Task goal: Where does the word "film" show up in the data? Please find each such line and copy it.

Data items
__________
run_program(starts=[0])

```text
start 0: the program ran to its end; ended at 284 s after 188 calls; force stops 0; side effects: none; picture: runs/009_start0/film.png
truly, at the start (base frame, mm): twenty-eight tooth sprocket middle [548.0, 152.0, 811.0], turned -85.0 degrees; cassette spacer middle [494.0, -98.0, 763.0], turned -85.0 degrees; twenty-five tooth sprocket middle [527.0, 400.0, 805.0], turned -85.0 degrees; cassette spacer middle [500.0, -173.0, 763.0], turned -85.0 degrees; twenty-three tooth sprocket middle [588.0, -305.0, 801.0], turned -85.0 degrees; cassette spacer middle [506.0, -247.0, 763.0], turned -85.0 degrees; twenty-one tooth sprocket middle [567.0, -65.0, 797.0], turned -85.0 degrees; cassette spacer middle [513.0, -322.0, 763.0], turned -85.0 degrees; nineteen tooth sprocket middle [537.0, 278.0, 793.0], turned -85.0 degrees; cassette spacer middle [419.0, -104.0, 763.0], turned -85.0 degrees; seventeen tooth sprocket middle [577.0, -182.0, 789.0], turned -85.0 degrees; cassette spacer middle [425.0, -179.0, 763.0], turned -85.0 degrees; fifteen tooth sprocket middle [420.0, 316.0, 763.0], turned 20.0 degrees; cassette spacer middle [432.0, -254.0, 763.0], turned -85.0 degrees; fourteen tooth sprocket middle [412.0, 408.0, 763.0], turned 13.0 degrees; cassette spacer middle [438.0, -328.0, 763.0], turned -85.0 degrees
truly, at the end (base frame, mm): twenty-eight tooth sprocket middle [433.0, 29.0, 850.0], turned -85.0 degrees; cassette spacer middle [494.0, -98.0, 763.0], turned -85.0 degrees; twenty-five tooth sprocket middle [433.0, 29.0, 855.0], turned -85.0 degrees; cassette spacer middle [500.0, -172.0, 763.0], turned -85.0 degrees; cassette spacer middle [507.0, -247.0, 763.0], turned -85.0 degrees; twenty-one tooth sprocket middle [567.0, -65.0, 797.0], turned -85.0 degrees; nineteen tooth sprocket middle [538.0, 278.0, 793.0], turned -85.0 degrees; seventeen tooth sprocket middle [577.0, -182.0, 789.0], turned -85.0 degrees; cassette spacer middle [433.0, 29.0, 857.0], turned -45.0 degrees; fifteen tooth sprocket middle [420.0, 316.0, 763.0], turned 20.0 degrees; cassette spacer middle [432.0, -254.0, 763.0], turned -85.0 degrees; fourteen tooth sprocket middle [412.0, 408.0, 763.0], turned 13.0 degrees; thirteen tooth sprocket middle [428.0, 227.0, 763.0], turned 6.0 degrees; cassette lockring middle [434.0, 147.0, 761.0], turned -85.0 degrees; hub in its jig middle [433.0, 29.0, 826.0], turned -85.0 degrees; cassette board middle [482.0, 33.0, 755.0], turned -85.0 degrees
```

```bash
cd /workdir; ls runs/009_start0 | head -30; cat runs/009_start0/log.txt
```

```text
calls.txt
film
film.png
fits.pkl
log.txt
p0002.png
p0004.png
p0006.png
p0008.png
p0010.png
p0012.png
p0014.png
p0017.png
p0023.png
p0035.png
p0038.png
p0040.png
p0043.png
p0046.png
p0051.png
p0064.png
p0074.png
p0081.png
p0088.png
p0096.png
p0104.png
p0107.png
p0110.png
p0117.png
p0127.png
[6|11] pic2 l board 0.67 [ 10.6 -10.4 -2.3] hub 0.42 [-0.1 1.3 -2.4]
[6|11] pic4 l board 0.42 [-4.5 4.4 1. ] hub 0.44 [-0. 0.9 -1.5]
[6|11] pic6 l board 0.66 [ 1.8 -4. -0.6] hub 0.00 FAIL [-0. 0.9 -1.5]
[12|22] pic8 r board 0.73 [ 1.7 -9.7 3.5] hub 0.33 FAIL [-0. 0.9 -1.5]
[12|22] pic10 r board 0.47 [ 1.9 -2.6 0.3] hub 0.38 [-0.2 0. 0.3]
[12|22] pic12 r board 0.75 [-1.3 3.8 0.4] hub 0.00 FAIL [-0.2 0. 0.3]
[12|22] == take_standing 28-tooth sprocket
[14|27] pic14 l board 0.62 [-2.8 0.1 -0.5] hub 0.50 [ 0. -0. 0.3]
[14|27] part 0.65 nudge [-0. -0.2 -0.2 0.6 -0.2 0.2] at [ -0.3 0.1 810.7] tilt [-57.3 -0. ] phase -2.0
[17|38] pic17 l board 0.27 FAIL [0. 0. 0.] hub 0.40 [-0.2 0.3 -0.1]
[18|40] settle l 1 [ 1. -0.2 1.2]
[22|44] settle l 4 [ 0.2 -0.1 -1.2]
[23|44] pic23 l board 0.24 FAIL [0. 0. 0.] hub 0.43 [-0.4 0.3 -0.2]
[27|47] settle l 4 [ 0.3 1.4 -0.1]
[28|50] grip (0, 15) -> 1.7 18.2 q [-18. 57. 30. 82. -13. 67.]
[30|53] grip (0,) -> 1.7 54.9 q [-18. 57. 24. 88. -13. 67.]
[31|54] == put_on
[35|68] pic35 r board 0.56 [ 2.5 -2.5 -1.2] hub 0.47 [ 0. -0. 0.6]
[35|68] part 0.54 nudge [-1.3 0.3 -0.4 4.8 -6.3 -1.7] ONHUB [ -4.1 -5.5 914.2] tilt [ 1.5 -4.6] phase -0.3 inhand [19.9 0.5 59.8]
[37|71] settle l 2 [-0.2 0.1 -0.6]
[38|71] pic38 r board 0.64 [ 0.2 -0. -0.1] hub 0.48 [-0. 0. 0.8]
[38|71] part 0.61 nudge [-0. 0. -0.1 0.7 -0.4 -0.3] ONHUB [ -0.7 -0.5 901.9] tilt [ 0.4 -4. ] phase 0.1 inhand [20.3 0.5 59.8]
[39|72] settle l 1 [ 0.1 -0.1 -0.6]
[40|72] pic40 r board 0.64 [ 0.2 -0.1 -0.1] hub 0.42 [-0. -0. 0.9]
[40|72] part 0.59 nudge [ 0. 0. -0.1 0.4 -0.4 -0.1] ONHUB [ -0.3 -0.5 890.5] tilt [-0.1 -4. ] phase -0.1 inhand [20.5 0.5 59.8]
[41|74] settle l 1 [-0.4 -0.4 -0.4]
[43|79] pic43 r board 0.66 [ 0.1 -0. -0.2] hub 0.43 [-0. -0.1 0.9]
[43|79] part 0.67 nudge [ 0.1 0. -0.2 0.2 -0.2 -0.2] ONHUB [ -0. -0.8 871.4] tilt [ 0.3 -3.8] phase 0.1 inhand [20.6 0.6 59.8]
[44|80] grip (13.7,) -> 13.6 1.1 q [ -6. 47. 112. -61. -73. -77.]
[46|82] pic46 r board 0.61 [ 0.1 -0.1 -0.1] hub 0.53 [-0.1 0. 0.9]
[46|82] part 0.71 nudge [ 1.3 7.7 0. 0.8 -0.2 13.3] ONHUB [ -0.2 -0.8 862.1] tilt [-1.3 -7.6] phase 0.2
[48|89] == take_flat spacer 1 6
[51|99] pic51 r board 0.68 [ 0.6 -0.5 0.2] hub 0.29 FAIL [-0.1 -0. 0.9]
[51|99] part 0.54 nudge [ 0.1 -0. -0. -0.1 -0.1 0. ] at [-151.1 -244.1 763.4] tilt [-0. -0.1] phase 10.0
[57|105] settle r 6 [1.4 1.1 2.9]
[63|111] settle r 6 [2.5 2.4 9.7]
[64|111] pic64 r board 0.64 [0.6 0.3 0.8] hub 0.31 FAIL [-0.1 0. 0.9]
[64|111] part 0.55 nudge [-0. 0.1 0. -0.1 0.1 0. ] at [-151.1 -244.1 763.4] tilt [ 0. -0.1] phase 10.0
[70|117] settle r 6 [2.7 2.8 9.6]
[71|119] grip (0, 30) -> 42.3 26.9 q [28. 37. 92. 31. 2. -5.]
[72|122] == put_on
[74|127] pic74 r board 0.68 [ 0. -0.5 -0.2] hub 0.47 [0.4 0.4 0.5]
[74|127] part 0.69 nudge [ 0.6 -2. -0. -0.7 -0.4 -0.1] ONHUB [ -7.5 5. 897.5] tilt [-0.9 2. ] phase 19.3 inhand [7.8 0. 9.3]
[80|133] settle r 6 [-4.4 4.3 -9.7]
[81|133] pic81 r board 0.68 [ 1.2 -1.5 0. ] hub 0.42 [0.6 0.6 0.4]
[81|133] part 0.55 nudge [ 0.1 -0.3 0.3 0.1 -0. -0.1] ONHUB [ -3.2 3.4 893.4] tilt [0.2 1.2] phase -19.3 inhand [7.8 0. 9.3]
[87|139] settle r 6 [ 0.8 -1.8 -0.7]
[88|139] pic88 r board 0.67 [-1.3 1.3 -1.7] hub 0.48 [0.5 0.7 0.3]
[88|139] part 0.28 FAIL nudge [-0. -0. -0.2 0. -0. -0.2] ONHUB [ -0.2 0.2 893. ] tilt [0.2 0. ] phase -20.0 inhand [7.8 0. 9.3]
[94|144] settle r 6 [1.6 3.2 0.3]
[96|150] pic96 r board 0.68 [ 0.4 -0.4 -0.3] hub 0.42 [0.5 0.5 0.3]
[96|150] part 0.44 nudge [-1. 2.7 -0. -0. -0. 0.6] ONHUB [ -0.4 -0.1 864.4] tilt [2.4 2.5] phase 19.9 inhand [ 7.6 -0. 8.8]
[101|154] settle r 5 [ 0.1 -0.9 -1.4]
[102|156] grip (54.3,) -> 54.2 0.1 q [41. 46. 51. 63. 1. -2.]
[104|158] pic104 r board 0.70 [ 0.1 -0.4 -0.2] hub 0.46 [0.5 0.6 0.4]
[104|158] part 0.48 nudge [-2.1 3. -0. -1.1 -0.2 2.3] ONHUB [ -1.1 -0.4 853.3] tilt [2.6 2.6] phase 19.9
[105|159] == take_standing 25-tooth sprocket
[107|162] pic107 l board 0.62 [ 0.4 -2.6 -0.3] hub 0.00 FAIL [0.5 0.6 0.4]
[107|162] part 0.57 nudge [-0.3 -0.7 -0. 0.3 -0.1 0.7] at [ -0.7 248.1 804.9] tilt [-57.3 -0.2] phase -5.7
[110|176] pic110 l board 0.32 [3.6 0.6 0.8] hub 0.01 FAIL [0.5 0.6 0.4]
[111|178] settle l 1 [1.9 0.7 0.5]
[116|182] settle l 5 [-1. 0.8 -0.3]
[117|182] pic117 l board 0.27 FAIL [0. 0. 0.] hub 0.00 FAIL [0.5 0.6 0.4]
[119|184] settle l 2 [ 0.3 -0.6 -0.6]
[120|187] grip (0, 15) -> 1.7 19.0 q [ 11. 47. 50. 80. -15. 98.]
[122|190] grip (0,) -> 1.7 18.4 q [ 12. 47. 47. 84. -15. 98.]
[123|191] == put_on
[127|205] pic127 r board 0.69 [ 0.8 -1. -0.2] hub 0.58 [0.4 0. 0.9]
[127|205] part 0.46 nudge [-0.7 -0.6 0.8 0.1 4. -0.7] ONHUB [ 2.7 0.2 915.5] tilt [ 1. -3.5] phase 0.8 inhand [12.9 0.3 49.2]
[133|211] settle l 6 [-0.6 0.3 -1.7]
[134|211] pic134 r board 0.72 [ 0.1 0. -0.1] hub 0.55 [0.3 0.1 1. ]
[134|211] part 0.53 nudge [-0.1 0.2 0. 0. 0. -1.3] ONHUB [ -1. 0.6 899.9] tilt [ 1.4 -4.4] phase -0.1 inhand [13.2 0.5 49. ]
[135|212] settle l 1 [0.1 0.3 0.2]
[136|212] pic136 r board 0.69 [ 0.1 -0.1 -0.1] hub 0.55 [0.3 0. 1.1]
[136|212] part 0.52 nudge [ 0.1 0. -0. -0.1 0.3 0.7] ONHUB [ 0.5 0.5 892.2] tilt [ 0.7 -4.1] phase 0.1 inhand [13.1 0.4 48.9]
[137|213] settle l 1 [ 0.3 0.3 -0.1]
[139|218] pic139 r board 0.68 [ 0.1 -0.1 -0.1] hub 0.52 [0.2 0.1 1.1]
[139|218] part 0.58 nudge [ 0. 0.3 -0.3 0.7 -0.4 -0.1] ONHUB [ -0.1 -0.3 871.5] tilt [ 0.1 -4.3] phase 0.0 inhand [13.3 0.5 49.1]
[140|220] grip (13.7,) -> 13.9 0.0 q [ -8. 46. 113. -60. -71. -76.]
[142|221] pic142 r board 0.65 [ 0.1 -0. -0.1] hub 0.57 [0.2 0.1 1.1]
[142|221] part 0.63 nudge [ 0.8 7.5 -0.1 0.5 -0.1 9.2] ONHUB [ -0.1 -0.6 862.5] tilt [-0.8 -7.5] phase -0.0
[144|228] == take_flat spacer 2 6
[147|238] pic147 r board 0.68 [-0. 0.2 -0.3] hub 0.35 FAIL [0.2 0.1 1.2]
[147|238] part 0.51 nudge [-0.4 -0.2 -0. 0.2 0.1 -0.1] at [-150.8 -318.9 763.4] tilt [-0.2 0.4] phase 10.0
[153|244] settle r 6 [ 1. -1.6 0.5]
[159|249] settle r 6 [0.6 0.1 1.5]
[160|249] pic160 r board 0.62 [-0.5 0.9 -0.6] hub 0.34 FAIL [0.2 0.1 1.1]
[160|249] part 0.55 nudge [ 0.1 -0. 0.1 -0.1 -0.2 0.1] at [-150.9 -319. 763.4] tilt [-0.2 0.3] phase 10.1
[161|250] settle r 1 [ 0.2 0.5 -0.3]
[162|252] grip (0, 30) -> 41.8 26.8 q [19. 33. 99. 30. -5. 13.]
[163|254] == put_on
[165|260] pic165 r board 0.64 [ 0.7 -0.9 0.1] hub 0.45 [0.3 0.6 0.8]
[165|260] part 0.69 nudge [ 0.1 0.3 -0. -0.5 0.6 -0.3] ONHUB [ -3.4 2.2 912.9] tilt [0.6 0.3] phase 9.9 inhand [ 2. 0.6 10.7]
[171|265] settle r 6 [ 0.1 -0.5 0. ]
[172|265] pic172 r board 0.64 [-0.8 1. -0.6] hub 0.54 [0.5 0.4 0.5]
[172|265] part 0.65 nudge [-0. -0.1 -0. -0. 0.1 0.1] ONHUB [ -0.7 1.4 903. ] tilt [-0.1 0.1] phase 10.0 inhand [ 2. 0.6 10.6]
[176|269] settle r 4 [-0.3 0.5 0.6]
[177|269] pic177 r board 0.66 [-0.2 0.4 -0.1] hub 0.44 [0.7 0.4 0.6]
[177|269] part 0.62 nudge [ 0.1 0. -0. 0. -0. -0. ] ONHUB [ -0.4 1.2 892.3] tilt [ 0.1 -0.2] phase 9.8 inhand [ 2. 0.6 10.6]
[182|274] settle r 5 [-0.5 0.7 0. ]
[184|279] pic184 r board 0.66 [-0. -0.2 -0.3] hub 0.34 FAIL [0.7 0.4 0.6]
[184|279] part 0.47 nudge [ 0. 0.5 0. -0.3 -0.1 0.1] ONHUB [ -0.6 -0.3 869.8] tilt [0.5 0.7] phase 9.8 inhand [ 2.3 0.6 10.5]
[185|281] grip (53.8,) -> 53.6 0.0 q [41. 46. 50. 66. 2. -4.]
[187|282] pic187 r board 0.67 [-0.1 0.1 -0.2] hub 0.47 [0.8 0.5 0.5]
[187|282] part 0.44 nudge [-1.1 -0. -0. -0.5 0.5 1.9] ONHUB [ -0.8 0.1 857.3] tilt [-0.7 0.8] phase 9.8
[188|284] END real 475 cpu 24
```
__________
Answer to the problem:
start 0: the program ran to its end; ended at 284 s after 188 calls; force stops 0; side effects: none; picture: runs/009_start0/film.png
film
film.png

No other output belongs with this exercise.